Под конец разбора в зал зашёл командир авиапредприятия. Может на огонёк забрёл? Нет, оказалось, пришёл специально. Когда ему дали слово, Андрей Васильевич, взобрался за трибуну и говорит: « Прилетаю я тут на днях по своим делам на «двойке» (Ми-2) на Волчанские озёра…».
Ага, как же, по делам, на Волчанские озёра, на «двойке». Куда?! На Волчанские… После этих его слов сонная одурь с меня вмиг слетела. Да и мой экипаж как-то приободрился (а мы всегда сидим вместе, плечом к плечу), и начал  «оченно» внимательно  слушать докладчика.
А тот вдохновенно продолжил: « Представляете, прилетаю, осмотрелся, захожу на этот маленький пятачок, а там, посредине здоровенная вмятина, след от колеса, и по отпечатку на грунте видно, что отпечатался протектор колеса Ми-6 (его ни с чем не спутаешь, характерная такая косая сетка из ромбиков). Это же, как надо оборзеть, чтобы на Ми-6 туда за рыбой летать. И видно же, что не влезает вертолёт, так этот паразит исхитрился одно колесо пристроить. Это неслыханная наглость, вот залезть, как слон, в посудную лавку, разворотить берег, мы там еле Ми-2 пристроили (а он никогда один не летал, всегда с кем-то). Я вычислю этого деятеля и наглеца, ему мало не покажется. Талон отрежу, как минимум».
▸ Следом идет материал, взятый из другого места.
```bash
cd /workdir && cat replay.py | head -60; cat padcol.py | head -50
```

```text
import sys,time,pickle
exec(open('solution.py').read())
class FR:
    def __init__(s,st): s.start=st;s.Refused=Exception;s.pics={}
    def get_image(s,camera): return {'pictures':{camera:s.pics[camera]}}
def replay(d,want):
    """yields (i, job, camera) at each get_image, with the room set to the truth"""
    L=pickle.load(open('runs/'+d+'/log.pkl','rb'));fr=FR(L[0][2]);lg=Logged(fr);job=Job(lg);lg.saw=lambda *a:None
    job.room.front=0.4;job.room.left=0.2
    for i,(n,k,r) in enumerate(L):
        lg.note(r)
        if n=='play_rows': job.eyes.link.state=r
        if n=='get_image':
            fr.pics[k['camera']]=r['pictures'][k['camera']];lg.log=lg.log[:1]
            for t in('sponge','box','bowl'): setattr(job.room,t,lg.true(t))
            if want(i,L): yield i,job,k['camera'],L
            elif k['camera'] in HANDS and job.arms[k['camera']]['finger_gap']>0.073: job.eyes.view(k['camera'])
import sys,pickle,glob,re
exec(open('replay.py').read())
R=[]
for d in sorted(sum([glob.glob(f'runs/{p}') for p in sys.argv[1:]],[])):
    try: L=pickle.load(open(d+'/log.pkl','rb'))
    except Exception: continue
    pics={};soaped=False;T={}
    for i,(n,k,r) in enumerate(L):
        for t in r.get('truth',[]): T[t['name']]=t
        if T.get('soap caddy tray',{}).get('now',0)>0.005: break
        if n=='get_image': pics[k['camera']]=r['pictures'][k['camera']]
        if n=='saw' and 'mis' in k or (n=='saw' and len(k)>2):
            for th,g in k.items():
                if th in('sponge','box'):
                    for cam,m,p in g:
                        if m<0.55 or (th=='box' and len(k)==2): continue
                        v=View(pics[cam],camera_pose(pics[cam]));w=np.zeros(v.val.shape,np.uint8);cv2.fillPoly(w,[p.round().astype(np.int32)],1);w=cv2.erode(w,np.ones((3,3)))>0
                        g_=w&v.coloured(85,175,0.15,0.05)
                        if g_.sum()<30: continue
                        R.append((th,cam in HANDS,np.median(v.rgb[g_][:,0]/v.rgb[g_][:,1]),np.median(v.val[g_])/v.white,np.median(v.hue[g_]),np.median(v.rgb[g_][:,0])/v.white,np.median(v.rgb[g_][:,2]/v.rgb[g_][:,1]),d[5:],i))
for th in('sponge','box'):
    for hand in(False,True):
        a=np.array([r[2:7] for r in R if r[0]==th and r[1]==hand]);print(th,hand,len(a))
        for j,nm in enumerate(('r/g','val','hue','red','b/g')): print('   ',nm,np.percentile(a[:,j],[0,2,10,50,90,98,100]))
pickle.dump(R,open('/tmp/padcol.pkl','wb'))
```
В те годы над тундрой и тайгой много бортов летало, с разных подбаз, в разных направлениях. Может это кто-то с Харьяги или с Возея приходил, а может ухтинцы на своей «шестёрке», а может это архангельцы шли со стороны Нарьян-Мара. Тайга, дело тёмное. Давно это было, тогда мы были молодые, и чушь прекрасную несли. Я уже и не помню, что это было за мясо, и какая это была рыба, а вот «наглость неслыханная» вспоминается с улыбкой.